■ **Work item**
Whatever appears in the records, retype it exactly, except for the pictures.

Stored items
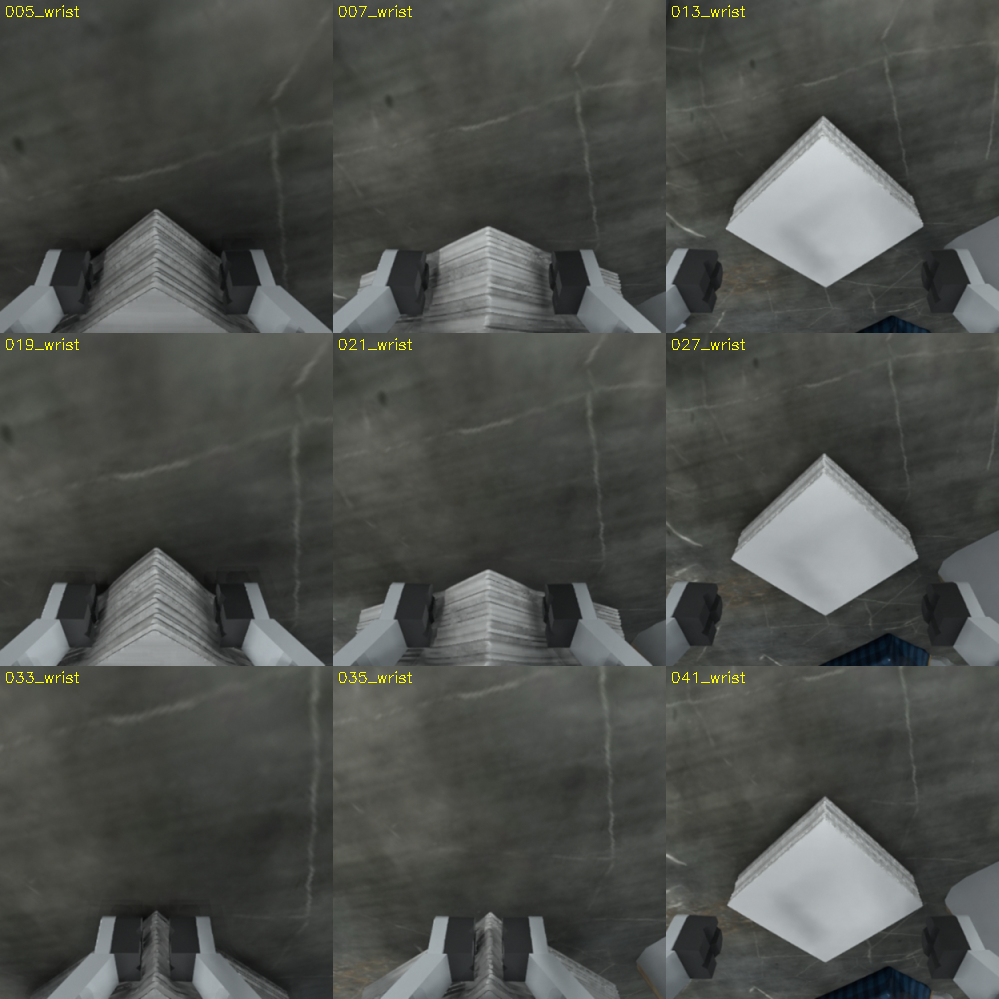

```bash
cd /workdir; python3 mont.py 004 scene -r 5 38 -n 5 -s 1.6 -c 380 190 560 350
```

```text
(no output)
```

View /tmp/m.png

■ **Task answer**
```bash
cd /workdir; python3 mont.py 004 scene -r 5 38 -n 5 -s 1.6 -c 380 190 560 350
```

```text
(no output)
```

View /tmp/m.png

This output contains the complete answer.